Edukasi dan Penanganan Spesimen Feses pada Siswa di SDN Baddoka Makassar

Authors

  • Indas Wari Rahman Universitas Megarezky Author
  • Nurfitri Arfani Universitas Megarezky Author

Keywords:

Edukasi, Kecacingan, Spesimen Feses, Siswa SD

Abstract

Penyakit kecacingan atau biasa disebut cacingan masih dianggap sebagai hal sepele oleh sebagian besar masyarakat Indonesia. Padahal jika dilihat dampak jangka panjangnya, kecacingan menimbulkan kerugian yang cukup besar bagi penderita dan keluarganya. Kerugian akibat kecacingan tidak terlihat secara langsung, karena itu penyakit ini sering dianggap sepele oleh masyarakat. Kecacingan dapat menyebabkan anemia (kurang darah), berat bayi lahir rendah, gangguan ibu bersalin, lemas, mengantuk, malas belajar, IQ menurun, prestasi dan produktivitas menurun. Penyakit ini pada umumnya menyerang pada anak-anak karena daya tahan tubuhnya masih rendah. Pada pengabdian ini, dilakukan edukasi dengan tujuan untuk memberi pengetahuan dan informasi tentang penyakit cacingan dan pendendalian penyakit cacing pada siswa SD, beberapa kegiatan yang dilakukan dalam mengatasi kecacingan pada anak di SDN Baddoka, diantaranya penyuluhan atau edukasi kecacingan dan penanganan feses untuk pemeriksaan cacing. Target peserta edukasi mencapai 50 anak dan setiap anak dikumpulkan spesimen fesesnya untuk dilanjutkan ke pemeriksaan cacing.

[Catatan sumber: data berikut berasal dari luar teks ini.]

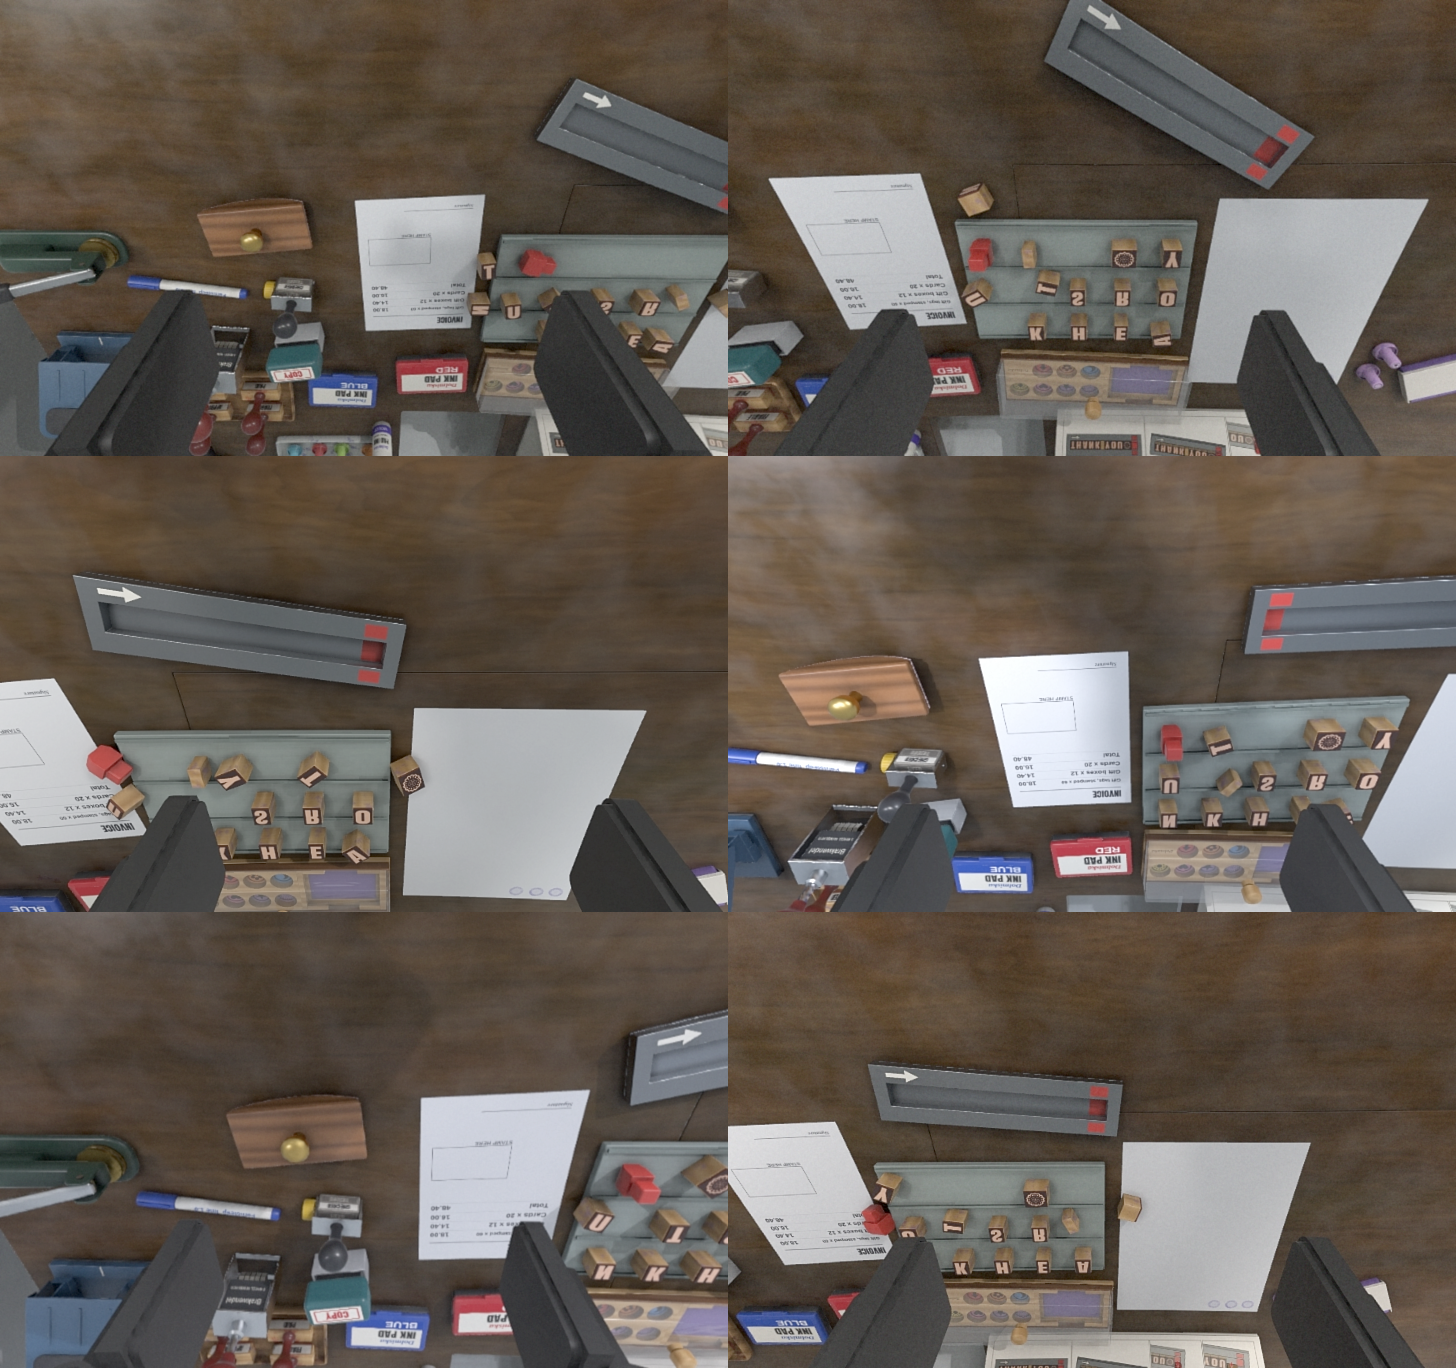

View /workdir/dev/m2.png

Ketercapaian kegiatan edukasi terlaksana dengan baik berdasarkan dari bertambahnya tingkat pengetahuan siswa dalam menjawab evaluasi mengenai kecacingan. Sementara spesimen feses yang memenuhi syarat untuk di lanjutkan ke pemeriksaan hanya 28 feses, dan 22 feses tidak memenuhi syarat untuk dilanjutkan pemeriksaan karena volume feses dalam pot sampel tidak mencukupi, adanya sampel yang terkontaminasi dengan urin, dan ada sampel yang konsistensinya cair.